My mind is struck silent as the ladies’ room door opens. I look up into the mirror and see another woman’s reflection staring back at me.
Oh no…
Cathy.
I flip around in my seat as she takes a few steps into the lounge area, never taking her eyes off of me. My throat closes as I see her face. Her lips are pressed into a hard line, her eyebrows are furrowed together, and every muscle in her face seems hard with strain. She’s pissed.
Deep breath…
I stand slowly and take a step out from around the bench. Our eyes are still locked but neither of us seems to be able to speak. Okay, you can do this. We can’t stand here all night, just say what you have to say, and don’t cry! I take a shaky breath and another step forward.
“Look, Cathy, I just want you to know th—”
Before I can even finish my sentence, Cathy comes hurling forward, throwing her arms around me in a hug that just about squeezes the remaining air out of my lungs.
“Thank you,” she all but sobs on my shoulder. “Thank you!”

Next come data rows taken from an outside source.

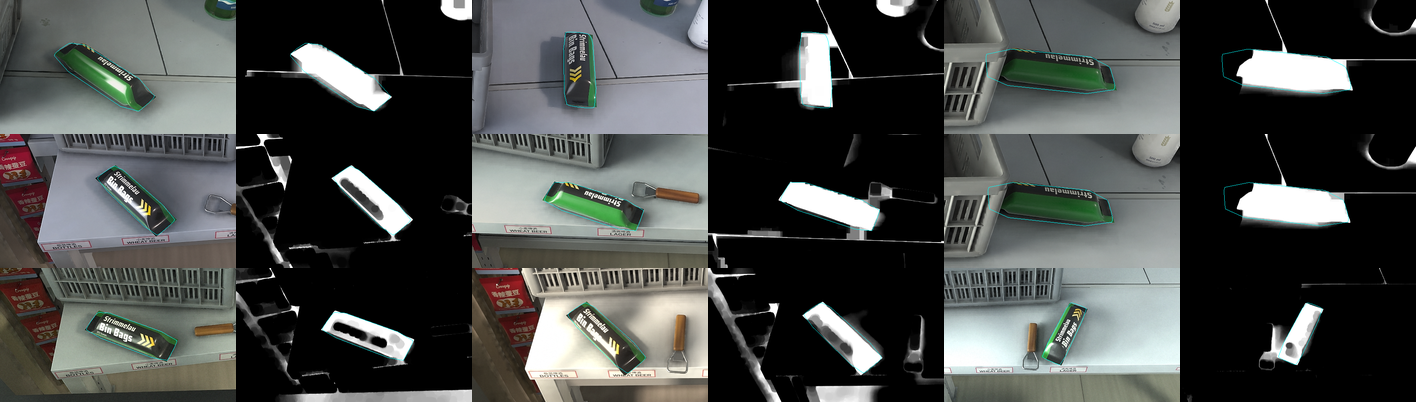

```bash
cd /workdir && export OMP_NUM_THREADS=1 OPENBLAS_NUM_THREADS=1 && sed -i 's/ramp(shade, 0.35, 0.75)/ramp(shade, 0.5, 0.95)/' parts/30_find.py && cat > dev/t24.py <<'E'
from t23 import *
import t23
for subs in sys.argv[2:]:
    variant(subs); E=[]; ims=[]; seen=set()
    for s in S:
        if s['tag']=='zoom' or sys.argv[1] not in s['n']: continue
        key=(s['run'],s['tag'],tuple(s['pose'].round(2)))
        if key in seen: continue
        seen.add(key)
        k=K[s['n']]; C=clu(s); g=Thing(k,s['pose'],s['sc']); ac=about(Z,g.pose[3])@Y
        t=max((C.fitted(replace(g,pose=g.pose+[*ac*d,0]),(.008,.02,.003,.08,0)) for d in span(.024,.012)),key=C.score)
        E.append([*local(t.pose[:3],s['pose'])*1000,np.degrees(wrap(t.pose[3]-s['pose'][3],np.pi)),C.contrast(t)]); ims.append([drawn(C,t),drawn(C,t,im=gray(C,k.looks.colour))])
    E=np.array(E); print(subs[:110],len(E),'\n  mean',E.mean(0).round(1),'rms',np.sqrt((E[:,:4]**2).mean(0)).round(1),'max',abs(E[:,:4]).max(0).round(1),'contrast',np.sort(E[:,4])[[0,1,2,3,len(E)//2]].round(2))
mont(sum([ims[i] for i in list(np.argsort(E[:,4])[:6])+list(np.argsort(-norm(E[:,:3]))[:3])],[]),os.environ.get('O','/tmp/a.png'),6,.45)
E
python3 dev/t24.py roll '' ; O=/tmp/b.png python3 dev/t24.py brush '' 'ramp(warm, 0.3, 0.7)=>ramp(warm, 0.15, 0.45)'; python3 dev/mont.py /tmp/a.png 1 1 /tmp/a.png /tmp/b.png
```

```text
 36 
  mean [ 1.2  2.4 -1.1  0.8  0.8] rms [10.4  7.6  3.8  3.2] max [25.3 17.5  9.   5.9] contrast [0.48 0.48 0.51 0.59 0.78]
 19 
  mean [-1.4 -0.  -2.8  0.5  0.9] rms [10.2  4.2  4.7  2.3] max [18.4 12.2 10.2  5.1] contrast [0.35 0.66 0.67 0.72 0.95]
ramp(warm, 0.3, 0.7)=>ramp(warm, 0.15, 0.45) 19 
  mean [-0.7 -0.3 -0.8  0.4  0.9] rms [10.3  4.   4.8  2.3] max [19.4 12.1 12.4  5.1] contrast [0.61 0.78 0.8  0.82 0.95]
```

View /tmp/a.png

I bring my arms up and return her hug in a daze. “What?” I breathe, fighting a losing battle with my own tears.
“You don’t know what it means to me to see him so happy!”

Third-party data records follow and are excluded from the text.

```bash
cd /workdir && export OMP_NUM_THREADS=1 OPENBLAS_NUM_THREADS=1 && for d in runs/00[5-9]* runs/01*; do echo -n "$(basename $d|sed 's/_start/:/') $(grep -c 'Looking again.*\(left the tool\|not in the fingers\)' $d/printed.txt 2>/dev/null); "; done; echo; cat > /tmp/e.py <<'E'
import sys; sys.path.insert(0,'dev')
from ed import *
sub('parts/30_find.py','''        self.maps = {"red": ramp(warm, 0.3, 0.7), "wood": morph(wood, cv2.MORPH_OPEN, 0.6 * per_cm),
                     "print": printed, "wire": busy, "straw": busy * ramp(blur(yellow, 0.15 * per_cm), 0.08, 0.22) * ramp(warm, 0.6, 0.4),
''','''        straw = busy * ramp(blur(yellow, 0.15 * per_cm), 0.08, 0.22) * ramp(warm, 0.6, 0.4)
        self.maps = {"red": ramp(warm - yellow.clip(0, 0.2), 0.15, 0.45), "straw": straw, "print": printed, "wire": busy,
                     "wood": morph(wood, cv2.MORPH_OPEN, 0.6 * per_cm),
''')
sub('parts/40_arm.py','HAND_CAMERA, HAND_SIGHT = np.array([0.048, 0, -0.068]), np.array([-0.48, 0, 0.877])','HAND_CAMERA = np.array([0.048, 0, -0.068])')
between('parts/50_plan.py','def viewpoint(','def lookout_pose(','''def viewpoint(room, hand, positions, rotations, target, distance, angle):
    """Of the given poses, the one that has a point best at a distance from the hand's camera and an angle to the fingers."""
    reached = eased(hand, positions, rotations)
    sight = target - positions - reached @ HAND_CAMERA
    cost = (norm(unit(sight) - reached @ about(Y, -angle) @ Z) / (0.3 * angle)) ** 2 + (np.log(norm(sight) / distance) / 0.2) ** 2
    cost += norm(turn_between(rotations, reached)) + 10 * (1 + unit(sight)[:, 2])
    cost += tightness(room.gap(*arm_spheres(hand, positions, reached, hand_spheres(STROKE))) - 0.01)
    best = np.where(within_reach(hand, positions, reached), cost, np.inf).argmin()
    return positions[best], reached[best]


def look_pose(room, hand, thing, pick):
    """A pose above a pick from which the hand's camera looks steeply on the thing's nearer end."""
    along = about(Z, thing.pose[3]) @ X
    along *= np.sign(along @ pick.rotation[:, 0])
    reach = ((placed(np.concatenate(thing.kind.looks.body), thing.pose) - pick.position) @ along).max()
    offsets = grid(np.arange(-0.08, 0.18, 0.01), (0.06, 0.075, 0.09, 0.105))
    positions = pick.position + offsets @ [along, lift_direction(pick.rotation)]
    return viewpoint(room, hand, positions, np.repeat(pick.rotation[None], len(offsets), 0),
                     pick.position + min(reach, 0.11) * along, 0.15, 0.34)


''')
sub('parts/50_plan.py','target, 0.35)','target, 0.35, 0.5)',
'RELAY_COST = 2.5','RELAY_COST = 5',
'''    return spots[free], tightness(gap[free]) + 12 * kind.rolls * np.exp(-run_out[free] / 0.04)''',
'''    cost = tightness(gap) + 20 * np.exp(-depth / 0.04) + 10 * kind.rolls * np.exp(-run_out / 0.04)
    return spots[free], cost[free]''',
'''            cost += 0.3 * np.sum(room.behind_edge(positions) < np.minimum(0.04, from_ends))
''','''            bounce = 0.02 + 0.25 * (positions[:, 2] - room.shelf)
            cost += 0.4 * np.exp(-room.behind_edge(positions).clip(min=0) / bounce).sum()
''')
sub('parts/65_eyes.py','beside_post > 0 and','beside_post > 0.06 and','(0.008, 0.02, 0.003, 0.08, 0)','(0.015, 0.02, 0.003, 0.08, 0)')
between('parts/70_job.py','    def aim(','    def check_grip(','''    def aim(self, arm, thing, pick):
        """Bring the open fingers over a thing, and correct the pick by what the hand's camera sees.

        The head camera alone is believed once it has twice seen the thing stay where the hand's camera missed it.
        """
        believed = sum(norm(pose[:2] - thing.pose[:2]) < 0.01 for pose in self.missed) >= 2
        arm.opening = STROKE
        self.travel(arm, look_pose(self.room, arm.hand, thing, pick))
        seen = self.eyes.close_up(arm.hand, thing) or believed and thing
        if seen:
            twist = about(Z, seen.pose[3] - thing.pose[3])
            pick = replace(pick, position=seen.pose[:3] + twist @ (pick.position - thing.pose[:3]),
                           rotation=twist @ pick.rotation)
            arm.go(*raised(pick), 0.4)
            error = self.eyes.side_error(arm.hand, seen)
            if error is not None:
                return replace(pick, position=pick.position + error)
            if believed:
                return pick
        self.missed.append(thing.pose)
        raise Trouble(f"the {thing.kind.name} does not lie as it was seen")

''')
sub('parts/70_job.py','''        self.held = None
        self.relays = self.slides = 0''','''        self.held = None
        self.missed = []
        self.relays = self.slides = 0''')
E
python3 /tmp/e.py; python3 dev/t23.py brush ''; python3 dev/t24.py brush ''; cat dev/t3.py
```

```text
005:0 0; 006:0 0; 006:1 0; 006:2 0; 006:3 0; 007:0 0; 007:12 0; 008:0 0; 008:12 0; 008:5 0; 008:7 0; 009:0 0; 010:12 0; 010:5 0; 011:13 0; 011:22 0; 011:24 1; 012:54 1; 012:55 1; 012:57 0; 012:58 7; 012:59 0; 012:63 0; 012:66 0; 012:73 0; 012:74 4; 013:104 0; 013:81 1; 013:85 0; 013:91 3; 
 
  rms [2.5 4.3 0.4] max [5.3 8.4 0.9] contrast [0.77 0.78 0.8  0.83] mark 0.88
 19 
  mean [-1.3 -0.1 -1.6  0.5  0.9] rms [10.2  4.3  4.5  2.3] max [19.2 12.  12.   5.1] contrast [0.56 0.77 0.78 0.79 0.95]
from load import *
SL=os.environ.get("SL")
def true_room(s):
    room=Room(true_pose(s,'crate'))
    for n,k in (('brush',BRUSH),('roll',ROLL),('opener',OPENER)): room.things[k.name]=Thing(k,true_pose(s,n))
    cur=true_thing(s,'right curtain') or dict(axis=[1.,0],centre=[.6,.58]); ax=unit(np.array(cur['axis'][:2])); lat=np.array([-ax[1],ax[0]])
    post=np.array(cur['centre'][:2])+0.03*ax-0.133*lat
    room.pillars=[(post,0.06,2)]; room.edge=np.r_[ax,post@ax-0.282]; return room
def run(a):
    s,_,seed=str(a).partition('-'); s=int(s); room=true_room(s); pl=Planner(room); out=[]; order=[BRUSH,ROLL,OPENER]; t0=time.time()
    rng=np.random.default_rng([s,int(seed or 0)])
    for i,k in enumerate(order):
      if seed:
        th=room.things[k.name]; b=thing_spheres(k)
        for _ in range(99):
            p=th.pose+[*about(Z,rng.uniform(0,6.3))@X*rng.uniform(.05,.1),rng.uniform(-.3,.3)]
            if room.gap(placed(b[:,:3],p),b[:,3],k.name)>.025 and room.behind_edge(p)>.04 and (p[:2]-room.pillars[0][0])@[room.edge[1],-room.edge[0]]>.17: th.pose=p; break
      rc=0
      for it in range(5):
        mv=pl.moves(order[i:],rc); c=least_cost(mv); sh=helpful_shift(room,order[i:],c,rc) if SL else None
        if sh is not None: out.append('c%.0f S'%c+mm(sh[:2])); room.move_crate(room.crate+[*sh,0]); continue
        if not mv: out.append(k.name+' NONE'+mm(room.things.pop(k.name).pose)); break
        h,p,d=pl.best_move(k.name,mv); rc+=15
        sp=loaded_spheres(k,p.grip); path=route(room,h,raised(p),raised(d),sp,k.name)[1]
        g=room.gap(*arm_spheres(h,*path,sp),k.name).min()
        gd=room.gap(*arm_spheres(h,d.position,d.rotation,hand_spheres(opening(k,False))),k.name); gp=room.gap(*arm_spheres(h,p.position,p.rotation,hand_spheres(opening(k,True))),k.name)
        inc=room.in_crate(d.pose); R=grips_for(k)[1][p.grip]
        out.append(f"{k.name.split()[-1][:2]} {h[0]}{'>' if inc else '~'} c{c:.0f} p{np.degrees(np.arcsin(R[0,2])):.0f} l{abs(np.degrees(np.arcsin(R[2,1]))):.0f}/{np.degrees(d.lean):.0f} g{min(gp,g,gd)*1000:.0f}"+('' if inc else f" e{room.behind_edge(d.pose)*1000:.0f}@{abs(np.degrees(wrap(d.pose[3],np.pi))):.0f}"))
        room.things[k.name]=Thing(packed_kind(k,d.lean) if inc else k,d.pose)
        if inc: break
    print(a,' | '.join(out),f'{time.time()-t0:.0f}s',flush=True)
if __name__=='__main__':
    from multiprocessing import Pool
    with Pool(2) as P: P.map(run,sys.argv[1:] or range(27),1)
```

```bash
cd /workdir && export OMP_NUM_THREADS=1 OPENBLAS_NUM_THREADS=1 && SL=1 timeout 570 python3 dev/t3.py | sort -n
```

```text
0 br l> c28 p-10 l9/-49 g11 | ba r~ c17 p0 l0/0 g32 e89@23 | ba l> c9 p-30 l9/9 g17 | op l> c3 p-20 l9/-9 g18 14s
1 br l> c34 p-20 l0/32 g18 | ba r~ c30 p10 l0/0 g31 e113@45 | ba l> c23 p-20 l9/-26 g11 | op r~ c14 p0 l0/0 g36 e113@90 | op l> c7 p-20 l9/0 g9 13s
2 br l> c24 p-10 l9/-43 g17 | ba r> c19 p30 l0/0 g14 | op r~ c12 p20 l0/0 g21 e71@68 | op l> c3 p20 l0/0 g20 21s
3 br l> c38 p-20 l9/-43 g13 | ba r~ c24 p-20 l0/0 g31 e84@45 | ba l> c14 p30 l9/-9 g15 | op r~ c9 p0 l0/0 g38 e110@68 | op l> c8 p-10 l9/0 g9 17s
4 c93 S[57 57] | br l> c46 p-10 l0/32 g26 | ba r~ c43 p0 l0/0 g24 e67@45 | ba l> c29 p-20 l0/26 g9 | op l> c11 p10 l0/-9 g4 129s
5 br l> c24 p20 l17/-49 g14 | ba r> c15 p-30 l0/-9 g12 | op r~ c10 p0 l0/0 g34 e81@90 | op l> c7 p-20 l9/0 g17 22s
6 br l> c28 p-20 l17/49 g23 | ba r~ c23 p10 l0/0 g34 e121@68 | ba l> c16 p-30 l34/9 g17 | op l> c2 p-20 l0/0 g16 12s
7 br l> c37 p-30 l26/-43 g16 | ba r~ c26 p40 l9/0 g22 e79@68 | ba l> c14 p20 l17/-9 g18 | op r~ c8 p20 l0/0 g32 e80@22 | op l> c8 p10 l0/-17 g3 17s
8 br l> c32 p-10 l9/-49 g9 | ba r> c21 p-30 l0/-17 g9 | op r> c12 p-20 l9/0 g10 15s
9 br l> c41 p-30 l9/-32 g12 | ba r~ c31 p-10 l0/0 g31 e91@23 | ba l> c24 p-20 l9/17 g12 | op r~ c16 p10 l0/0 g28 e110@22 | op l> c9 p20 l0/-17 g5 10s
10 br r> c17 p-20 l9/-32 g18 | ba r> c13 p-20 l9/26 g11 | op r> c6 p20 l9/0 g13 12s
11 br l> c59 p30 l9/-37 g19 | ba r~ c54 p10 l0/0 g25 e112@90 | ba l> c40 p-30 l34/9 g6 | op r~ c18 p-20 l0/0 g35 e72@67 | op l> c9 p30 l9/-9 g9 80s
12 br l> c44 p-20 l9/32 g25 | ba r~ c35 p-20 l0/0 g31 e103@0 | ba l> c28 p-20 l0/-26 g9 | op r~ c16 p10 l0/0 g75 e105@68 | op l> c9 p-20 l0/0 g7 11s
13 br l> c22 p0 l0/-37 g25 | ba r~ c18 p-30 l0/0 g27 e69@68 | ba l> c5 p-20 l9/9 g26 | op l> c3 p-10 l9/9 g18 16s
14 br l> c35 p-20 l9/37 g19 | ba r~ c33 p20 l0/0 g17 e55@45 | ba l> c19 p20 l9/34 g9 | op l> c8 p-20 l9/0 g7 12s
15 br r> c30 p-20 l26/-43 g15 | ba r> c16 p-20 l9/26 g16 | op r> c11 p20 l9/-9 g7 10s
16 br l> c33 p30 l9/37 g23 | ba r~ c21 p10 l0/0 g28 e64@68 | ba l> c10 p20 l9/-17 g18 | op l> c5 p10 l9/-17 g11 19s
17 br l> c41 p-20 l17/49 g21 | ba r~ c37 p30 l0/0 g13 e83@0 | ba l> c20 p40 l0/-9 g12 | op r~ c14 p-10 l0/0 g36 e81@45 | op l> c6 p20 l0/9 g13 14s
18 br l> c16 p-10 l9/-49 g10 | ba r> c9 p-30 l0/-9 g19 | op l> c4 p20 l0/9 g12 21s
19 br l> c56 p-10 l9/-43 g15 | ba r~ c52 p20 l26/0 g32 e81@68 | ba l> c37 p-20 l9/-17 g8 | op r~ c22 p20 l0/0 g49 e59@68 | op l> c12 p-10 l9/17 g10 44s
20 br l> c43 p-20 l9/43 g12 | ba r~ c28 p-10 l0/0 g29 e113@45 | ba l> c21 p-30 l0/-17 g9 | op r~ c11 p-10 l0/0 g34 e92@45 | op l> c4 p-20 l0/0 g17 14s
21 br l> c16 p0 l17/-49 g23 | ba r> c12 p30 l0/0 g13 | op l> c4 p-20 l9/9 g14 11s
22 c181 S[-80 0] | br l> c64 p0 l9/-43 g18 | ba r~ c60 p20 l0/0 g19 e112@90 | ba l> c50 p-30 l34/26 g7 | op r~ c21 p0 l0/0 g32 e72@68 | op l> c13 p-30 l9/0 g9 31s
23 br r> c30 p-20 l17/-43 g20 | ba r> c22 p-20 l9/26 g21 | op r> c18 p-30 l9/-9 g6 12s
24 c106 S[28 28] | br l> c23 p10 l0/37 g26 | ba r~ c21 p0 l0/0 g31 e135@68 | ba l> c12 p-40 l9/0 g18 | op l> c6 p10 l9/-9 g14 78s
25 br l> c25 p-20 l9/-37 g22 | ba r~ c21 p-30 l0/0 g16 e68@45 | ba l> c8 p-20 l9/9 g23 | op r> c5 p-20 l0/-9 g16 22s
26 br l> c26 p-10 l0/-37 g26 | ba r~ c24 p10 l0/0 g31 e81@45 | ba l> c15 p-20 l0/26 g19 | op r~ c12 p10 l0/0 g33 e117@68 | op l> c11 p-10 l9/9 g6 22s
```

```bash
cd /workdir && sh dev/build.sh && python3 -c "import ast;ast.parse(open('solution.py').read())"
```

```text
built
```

I lose it. “You mean…you…I just…I thought you would…!” I blubber, then finally give up, crying outright. “I thought you would hate me!” I sob, unable to stop myself.
“What?”
“All those years ago…what I did to him. I’m so sorry! I love him, I really do! I always have!”
“Shh, honey, don’t,” she soothes.
We stand there for several minutes, sniffing and hiccupping, trying to pull ourselves together. I feel her jump, and turn to see she has noticed the ring box on the counter behind me.
“Oh,” she says, as she pulls my left hand out from behind her. “Oh my goodness! It’s beautiful!”
“I know!” I squeak, which leads to several more minutes of hugging, giggling, sniffing, and hiccupping, until we have both made total messes of ourselves.
“Okay, okay, okay,” Cathy says, pulling away from me and fanning her face. “You have to get back out there. They are going to start the dances soon.”
“Right.” I turn to the mirror to assess the damage. My face is red and my eyes are puffy, but my makeup is still good. God bless that airbrush! After I throw on some powder and lipstick, I feel more collected, and Cathy and I head back into the ballroom, hand in hand.
We arrive just in time to hear the DJ announce the first dance. As Chris and Bree make their way to the dance floor, Cathy and I part ways. “Have fun, sweetie. We’ll talk later,” she says, hugging me once more, before turning toward her table. I get back to my seat, and see the rest of the bridal party is gathered over to the right of the head table, watching the first dance, and waiting to be called in. I drop my purse at my seat and join them, only to find that Nick is not there. I glance around and see him standing several yards behind us near the corner, facing the wall. He’s looking down at something in his hands. Something blue…
He must have found it when he put his jacket back on for the dance. I hold my breath, wishing I could see his face. After a few moments, he puts the box and card back in his pocket, takes a deep breath, rubs both hands over his face, and pinches the bridge of his nose. The lump in my throat and the tears in my eyes make another appearance.
He likes it!
I turn quickly back toward the dance floor before he sees me, and try to blink away my tears—again. This is getting embarrassing! When did I turn into such a blubbering mess? A moment later, I feel a hand on the small of my back.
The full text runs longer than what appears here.